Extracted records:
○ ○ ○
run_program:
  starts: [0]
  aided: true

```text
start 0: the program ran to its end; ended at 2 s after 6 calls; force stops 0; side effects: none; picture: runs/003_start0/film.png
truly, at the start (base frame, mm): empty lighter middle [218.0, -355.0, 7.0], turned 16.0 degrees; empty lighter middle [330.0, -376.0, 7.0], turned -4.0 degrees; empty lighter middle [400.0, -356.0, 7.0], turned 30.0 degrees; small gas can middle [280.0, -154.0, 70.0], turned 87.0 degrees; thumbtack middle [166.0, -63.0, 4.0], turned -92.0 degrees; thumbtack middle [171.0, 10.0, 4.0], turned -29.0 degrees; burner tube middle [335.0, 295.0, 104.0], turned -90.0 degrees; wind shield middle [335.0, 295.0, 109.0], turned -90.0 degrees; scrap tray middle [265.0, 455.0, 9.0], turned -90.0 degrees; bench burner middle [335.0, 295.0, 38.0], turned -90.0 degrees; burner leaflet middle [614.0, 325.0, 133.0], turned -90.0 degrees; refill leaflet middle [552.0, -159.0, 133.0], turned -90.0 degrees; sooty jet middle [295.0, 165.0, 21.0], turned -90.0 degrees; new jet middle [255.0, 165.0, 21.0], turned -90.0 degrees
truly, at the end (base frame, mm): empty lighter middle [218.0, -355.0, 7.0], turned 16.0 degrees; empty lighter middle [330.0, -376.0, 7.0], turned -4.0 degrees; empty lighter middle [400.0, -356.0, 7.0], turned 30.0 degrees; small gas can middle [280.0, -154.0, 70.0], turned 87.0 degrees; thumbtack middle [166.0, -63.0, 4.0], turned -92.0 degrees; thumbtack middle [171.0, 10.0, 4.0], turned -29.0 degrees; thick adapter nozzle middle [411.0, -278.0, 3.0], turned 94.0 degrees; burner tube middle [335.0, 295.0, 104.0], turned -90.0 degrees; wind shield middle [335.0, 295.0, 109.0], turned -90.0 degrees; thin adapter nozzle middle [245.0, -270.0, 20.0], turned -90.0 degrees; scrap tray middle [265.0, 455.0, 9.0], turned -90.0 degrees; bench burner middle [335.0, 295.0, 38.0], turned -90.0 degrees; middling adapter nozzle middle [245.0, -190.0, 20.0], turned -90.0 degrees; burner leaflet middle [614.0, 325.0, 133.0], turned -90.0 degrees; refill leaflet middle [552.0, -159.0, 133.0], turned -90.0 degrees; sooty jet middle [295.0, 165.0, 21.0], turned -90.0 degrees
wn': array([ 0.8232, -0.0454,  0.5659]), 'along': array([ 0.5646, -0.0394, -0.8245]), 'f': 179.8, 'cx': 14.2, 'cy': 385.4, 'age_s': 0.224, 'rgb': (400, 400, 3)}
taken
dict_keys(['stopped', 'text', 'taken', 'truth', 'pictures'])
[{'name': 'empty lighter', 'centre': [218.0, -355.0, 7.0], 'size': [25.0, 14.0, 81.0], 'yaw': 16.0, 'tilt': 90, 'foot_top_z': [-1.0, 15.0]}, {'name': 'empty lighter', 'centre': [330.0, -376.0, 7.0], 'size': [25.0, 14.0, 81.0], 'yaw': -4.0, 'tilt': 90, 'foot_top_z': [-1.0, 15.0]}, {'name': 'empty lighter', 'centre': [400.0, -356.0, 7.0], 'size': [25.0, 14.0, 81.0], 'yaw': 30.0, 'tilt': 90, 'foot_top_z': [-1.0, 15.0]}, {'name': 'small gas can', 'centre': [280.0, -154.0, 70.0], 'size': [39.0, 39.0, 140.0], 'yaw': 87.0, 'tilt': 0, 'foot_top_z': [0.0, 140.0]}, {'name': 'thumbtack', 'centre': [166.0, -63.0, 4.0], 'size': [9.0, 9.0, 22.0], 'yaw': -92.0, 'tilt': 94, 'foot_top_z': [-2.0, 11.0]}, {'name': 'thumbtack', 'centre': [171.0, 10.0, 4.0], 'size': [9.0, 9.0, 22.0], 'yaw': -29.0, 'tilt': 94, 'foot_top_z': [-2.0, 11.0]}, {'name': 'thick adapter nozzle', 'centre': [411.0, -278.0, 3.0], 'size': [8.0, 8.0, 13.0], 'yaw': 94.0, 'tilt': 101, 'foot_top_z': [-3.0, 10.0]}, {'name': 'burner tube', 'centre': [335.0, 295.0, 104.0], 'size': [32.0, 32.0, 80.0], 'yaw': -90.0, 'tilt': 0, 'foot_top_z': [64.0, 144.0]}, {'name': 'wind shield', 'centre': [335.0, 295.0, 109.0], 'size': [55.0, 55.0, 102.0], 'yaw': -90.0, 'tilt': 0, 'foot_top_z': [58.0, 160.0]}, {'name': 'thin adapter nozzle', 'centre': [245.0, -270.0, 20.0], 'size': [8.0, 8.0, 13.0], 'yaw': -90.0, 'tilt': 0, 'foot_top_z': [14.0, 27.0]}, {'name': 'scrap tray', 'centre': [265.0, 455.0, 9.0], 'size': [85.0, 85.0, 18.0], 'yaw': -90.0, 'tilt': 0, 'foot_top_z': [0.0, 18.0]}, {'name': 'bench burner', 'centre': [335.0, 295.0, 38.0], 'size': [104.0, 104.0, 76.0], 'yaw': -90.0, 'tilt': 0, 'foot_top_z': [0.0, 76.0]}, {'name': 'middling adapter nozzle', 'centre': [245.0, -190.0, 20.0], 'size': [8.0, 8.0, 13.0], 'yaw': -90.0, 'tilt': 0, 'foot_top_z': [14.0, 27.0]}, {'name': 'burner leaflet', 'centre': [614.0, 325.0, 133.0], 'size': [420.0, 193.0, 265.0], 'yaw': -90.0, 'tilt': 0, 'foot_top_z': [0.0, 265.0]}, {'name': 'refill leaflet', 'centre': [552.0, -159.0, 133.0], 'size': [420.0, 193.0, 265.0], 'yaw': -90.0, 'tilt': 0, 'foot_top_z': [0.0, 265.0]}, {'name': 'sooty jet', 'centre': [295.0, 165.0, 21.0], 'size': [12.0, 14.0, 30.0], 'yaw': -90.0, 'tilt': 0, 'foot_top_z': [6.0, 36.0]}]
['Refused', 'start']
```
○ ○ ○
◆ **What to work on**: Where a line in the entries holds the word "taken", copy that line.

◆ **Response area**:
taken
dict_keys(['stopped', 'text', 'taken', 'truth', 'pictures'])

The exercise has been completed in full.